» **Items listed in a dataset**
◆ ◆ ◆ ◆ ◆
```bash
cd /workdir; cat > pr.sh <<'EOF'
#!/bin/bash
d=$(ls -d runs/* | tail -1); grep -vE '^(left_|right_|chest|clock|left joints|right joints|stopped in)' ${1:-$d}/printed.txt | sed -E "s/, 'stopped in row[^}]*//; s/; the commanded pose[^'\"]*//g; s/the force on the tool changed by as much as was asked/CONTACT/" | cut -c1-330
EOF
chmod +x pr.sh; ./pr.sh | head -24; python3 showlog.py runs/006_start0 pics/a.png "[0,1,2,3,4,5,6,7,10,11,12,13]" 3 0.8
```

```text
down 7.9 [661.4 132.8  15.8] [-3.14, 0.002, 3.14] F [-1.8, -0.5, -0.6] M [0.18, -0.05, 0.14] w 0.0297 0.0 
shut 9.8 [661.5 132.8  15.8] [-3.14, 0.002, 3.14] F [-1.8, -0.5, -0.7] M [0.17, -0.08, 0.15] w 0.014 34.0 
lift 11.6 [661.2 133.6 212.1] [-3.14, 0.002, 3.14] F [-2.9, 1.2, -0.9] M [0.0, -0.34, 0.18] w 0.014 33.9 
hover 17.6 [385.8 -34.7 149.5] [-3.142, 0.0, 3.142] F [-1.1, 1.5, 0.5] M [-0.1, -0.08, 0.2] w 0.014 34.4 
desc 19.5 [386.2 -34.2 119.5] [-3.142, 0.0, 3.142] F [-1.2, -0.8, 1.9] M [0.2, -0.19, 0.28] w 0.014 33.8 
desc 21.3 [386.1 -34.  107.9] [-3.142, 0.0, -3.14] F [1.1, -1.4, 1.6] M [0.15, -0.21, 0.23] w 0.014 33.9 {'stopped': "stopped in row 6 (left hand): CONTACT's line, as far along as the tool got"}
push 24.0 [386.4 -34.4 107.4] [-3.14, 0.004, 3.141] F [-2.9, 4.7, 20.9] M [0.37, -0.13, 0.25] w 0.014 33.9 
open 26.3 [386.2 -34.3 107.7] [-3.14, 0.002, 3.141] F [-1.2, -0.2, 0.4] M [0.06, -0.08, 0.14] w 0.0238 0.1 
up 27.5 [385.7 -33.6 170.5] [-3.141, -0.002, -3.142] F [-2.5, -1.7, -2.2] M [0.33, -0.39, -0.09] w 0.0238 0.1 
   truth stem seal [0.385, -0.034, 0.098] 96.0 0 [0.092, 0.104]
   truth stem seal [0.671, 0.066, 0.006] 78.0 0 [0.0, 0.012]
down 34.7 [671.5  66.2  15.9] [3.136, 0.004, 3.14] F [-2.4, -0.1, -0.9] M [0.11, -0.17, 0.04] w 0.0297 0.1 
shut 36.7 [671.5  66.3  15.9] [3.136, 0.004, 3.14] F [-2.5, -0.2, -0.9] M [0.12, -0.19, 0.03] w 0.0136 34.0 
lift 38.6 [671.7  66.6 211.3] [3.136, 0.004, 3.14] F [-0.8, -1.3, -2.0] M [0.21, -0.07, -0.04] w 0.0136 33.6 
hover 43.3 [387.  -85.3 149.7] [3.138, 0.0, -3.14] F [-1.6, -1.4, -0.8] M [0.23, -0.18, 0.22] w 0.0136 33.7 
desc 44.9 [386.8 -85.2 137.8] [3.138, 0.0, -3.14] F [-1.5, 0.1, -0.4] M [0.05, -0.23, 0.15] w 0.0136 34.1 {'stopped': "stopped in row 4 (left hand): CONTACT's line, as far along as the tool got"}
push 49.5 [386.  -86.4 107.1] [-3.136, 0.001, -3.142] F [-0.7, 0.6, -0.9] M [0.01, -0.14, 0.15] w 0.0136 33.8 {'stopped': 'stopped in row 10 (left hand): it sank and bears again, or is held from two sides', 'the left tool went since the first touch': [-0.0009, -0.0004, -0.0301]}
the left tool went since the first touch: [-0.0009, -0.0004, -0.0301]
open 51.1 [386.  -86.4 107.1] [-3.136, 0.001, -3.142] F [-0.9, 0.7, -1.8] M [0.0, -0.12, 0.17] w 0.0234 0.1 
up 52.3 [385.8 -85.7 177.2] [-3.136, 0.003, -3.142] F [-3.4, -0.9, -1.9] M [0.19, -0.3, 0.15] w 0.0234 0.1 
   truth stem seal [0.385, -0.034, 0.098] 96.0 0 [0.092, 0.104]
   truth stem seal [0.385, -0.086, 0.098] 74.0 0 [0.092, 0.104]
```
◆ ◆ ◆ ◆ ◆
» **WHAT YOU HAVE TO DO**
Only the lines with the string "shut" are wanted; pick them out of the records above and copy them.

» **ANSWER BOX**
shut 9.8 [661.5 132.8  15.8] [-3.14, 0.002, 3.14] F [-1.8, -0.5, -0.7] M [0.17, -0.08, 0.15] w 0.014 34.0 
shut 36.7 [671.5  66.3  15.9] [3.136, 0.004, 3.14] F [-2.5, -0.2, -0.9] M [0.12, -0.19, 0.03] w 0.0136 34.0 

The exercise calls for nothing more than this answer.